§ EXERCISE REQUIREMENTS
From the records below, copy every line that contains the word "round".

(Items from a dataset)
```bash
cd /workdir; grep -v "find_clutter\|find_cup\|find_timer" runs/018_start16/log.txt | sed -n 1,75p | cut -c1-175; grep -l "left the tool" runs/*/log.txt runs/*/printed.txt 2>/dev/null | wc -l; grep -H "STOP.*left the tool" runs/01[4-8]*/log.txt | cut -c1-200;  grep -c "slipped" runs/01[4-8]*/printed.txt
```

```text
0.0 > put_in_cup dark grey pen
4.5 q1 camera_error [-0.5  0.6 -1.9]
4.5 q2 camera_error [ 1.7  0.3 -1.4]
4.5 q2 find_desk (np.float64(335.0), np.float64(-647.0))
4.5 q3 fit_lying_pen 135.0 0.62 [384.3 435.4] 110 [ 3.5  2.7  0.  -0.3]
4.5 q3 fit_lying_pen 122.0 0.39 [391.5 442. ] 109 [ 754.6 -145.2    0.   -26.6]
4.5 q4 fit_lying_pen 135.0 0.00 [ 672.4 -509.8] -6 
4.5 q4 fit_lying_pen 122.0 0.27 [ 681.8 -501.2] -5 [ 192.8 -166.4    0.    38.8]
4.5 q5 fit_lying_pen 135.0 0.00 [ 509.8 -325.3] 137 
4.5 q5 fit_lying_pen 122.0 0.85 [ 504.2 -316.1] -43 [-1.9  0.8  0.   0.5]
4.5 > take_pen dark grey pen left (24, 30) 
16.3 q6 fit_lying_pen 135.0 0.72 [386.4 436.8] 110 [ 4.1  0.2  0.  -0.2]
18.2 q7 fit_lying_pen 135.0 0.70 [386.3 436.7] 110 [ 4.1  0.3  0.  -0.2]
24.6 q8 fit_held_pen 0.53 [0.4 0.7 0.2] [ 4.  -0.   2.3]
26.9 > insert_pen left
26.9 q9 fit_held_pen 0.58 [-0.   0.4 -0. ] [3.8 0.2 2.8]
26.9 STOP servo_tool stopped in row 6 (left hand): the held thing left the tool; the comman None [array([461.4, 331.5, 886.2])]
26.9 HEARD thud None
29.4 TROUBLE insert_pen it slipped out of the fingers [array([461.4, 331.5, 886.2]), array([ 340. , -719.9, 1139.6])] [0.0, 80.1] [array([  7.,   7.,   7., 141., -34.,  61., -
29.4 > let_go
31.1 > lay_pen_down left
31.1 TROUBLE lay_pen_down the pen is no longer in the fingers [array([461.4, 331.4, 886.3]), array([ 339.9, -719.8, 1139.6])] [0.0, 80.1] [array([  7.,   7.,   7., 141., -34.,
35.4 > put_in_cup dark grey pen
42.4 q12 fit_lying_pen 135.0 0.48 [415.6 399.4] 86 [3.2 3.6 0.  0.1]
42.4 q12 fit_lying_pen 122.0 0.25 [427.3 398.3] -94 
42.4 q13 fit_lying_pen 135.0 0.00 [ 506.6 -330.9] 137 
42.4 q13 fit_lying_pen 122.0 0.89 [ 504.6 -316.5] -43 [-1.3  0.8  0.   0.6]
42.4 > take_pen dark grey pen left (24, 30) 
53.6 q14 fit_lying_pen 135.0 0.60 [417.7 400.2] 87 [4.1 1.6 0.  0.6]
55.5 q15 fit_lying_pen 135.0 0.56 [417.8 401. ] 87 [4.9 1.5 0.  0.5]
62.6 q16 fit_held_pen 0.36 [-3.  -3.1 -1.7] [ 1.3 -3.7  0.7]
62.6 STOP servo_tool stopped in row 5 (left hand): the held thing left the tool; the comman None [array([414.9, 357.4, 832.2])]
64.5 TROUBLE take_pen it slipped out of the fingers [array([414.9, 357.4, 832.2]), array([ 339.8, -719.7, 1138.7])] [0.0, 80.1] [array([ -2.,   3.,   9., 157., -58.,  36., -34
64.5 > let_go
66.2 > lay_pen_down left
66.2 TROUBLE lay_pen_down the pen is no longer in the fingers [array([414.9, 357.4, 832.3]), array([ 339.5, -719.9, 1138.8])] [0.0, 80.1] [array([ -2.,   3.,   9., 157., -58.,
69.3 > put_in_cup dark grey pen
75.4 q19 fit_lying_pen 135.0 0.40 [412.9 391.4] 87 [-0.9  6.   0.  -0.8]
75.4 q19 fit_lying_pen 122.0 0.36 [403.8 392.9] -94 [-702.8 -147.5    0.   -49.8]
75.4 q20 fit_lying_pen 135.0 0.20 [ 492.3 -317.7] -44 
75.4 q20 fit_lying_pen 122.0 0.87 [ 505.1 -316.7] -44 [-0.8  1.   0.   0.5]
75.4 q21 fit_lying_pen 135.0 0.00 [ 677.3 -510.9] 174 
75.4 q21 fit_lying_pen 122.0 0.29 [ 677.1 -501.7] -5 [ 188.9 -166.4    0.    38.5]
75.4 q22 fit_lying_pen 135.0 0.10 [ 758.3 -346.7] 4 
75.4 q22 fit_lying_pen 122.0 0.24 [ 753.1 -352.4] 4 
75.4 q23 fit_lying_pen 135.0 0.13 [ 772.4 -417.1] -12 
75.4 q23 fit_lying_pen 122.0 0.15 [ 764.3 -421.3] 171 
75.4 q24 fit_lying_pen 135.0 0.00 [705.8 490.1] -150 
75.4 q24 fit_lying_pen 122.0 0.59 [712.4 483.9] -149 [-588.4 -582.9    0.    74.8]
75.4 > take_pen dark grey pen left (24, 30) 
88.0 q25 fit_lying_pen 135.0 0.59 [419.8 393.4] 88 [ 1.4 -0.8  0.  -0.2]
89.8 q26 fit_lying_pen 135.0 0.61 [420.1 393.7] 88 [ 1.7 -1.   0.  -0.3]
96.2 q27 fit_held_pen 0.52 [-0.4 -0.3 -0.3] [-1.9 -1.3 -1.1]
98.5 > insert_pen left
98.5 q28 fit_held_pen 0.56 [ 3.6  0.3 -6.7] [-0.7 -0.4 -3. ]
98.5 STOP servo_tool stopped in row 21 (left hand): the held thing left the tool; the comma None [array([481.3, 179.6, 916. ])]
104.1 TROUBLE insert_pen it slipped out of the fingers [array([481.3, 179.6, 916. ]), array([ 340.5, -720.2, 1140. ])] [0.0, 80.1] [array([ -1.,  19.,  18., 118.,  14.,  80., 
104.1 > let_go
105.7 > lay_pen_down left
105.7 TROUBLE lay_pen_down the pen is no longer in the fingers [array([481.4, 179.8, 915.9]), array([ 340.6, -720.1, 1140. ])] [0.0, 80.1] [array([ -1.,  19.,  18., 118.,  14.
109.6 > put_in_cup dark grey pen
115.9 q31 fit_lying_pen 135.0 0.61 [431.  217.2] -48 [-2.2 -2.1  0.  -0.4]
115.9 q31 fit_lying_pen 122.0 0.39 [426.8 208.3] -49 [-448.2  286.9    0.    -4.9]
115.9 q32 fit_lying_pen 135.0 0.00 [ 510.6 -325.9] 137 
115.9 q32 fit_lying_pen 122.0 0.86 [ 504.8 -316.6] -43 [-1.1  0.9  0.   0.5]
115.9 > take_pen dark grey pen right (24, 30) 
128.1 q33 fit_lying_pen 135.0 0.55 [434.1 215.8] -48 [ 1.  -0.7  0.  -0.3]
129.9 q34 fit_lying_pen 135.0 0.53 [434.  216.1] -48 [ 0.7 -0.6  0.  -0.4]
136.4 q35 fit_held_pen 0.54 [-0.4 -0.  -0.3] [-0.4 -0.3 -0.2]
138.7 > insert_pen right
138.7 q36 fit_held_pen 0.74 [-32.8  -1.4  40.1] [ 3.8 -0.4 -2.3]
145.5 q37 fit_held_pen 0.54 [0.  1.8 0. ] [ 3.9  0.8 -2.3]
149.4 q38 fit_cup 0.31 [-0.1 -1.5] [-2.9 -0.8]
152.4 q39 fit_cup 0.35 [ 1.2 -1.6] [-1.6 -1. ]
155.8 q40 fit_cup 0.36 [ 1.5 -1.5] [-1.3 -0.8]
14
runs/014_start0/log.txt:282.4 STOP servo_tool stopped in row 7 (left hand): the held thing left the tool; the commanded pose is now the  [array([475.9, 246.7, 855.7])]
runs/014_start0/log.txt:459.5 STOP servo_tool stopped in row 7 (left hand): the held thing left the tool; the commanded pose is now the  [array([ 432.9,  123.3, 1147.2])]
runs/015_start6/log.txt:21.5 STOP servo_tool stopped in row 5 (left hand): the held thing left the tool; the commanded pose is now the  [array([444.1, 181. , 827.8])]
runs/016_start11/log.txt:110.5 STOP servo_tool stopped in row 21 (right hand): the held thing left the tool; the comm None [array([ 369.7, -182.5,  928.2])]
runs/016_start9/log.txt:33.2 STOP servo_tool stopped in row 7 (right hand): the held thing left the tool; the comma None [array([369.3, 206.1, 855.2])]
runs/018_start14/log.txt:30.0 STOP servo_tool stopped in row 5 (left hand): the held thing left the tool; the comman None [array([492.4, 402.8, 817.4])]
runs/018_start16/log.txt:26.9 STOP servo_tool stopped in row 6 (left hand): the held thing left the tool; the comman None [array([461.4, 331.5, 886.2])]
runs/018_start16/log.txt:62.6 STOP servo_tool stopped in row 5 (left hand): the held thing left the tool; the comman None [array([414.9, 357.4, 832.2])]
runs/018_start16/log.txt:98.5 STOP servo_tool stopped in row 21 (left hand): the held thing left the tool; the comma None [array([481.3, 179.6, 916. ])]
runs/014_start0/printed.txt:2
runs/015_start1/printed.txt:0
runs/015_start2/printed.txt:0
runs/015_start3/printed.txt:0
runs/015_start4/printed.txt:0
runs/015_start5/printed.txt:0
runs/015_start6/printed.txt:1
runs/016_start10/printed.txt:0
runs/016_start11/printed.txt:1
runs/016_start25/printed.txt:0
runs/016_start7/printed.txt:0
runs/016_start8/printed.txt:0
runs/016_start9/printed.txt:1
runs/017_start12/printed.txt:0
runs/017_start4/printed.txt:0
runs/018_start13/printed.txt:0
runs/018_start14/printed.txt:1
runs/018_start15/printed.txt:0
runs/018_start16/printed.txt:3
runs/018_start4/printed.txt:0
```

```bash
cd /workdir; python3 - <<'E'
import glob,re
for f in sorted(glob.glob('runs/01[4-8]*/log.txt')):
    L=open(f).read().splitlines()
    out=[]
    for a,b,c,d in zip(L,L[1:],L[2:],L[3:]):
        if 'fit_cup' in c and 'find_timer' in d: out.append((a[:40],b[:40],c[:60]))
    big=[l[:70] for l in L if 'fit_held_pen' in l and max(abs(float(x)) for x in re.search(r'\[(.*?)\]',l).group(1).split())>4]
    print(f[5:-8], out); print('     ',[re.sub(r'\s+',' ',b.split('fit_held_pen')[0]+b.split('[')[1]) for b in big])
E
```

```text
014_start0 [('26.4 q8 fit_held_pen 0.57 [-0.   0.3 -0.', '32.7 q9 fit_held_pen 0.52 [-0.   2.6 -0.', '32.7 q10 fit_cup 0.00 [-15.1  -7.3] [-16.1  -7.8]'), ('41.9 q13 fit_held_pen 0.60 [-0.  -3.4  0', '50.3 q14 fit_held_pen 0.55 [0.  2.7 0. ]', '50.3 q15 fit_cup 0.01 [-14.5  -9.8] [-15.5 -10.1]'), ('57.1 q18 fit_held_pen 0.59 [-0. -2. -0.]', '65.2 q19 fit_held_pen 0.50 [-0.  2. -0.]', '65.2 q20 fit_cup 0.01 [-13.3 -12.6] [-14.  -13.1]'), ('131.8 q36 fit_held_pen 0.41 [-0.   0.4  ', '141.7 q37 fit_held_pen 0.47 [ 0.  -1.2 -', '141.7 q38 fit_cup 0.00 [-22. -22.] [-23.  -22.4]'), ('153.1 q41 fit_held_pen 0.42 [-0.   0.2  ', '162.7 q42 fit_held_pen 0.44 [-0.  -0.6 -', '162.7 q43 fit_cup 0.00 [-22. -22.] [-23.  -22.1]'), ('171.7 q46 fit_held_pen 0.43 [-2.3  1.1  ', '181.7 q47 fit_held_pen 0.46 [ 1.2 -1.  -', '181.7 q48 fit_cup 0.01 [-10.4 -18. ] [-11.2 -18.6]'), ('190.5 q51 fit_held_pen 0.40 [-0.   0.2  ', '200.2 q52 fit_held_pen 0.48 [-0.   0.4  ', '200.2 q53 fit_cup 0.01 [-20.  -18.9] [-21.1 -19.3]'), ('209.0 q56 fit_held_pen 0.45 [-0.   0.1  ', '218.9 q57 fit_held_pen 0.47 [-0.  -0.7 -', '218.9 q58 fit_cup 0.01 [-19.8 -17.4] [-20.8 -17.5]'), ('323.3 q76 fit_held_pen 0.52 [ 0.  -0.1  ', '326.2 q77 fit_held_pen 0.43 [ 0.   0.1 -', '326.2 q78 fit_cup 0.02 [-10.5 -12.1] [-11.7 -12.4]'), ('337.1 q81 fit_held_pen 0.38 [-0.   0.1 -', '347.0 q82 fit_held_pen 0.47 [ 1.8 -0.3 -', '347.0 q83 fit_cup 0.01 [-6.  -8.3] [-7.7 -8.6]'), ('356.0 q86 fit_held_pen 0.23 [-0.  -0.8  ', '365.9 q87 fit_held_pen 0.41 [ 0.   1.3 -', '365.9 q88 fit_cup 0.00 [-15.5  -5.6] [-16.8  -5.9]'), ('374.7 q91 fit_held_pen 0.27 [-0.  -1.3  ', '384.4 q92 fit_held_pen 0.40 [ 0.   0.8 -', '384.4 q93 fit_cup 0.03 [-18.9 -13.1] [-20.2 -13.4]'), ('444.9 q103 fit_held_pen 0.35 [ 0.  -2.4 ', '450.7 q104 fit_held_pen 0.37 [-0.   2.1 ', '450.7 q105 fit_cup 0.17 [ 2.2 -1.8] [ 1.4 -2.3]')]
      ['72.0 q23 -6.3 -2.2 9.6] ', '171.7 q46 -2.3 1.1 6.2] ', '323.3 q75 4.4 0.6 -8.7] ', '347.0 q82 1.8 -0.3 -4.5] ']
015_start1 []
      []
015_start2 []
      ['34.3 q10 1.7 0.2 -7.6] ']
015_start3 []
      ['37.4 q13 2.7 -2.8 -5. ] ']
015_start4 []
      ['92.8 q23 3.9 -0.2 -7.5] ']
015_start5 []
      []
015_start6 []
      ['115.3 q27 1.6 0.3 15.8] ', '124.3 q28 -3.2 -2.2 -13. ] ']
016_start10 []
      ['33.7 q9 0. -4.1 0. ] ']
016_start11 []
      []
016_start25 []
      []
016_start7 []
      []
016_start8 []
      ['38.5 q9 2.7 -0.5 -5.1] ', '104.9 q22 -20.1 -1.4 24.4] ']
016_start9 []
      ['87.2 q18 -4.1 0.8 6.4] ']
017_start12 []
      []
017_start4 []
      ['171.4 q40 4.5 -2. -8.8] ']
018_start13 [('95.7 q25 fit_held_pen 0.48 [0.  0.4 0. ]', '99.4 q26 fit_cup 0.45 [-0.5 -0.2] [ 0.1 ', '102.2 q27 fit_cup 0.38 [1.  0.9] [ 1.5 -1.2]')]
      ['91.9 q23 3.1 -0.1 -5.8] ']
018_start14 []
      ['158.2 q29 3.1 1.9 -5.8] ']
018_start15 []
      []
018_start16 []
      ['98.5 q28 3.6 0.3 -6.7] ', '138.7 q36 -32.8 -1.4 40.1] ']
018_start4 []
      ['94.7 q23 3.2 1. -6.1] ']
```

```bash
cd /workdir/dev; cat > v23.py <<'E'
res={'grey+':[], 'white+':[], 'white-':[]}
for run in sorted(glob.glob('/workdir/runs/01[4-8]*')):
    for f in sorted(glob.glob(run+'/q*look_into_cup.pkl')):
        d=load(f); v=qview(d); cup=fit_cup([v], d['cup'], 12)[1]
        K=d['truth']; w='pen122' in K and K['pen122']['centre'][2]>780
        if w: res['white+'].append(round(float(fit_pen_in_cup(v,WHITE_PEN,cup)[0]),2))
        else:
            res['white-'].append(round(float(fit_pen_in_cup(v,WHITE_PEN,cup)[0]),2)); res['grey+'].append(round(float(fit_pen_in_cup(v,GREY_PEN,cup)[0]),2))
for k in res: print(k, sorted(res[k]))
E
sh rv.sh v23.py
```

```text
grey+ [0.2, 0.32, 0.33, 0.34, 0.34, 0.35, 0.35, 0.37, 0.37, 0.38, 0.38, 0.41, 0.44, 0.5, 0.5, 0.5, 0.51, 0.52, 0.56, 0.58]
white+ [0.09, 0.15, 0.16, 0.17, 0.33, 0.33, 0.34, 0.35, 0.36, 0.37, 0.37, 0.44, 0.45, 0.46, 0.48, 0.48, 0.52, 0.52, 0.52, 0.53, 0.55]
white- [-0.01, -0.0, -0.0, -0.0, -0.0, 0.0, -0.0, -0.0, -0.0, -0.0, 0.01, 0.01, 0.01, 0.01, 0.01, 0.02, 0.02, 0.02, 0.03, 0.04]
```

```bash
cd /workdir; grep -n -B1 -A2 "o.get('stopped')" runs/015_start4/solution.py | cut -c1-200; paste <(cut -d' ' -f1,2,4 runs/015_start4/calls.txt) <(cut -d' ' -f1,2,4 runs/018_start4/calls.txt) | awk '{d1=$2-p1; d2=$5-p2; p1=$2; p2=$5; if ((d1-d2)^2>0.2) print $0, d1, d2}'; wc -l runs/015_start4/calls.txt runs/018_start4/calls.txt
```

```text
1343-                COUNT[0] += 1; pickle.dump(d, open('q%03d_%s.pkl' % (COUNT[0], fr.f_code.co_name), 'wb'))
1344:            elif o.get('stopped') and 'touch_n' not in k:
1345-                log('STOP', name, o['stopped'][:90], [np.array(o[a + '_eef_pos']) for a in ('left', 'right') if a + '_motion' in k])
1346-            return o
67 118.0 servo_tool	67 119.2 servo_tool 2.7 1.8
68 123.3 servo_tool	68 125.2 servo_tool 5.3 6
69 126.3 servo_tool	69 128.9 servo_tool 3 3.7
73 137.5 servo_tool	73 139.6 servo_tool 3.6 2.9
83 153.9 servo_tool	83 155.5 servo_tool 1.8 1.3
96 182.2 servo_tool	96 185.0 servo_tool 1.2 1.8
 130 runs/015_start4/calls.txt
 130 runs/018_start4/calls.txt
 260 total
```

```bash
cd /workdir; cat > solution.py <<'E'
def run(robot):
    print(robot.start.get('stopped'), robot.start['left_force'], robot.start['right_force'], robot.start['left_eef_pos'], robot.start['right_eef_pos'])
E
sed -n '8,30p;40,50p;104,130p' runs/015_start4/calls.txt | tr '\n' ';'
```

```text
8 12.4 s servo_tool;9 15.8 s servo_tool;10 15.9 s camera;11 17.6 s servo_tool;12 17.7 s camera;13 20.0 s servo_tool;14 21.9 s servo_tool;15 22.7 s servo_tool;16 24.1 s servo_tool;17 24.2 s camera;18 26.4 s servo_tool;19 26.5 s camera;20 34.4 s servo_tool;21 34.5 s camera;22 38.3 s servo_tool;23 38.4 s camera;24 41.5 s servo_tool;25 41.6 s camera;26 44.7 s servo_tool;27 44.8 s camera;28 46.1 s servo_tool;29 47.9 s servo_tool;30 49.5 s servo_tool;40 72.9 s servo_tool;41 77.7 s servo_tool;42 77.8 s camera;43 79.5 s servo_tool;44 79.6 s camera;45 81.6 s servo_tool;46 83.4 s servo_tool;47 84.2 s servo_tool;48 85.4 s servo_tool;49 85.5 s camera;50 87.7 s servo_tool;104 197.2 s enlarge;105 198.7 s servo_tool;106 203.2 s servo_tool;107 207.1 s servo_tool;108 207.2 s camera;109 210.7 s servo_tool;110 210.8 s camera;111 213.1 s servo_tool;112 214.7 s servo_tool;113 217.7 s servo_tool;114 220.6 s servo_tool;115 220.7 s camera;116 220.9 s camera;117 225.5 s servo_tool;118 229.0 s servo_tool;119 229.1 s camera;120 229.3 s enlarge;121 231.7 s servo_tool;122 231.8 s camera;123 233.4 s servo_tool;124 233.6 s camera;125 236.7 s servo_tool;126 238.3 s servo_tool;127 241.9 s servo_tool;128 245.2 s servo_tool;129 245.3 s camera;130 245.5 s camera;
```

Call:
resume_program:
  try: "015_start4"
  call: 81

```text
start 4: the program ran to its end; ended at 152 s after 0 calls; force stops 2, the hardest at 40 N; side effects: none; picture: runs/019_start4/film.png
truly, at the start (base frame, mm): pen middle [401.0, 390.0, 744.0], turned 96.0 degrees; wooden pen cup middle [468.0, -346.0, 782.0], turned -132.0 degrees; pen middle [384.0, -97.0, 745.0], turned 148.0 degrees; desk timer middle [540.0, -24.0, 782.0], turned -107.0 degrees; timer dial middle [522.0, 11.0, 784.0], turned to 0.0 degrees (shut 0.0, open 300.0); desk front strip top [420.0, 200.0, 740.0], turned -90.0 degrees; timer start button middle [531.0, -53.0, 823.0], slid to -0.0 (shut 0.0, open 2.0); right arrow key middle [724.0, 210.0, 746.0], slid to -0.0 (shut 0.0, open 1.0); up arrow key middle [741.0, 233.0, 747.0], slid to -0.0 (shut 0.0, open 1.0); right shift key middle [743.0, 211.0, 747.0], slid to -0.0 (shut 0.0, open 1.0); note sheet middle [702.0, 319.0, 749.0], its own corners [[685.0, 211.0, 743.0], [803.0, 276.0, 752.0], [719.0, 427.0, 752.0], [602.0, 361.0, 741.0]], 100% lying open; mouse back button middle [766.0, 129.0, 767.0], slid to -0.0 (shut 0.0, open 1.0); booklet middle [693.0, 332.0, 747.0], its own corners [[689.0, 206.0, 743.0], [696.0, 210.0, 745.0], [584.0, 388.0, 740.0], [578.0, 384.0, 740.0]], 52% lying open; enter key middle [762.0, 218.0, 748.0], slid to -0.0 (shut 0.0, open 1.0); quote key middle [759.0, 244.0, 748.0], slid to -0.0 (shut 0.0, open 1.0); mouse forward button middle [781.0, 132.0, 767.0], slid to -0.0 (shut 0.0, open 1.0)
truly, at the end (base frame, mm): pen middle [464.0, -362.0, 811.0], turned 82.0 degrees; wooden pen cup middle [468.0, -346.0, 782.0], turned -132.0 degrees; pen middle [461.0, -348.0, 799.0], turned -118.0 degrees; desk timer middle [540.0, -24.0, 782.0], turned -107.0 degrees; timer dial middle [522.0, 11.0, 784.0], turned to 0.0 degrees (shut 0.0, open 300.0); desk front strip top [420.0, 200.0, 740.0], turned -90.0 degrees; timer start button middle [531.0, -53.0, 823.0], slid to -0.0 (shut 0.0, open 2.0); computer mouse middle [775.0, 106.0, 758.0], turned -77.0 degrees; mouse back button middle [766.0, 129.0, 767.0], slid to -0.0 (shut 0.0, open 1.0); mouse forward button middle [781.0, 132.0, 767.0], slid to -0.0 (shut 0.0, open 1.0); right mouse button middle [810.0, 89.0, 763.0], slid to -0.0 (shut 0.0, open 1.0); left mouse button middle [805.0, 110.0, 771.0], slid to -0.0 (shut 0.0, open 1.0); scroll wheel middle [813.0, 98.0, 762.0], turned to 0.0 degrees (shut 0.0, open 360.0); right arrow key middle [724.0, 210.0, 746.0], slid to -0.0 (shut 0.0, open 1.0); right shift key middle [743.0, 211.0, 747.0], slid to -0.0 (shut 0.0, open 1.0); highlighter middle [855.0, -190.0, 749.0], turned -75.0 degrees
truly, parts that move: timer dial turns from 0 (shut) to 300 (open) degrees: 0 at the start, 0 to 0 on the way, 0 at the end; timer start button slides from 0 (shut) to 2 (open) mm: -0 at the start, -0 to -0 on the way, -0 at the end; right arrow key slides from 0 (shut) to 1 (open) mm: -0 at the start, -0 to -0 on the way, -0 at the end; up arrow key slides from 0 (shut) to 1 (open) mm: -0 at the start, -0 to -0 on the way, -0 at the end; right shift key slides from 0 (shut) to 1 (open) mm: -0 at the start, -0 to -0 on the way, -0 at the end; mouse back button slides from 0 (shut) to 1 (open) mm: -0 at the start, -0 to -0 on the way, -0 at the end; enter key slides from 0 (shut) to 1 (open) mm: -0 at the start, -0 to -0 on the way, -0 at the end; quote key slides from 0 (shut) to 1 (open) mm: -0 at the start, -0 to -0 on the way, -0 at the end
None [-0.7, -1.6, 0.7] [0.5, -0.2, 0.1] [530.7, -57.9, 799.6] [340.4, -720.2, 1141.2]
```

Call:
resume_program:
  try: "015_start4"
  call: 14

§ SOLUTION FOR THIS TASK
        if w: res['white+'].append(round(float(fit_pen_in_cup(v,WHITE_PEN,cup)[0]),2))
            res['white-'].append(round(float(fit_pen_in_cup(v,WHITE_PEN,cup)[0]),2)); res['grey+'].append(round(float(fit_pen_in_cup(v,GREY_PEN,cup)[0]),2))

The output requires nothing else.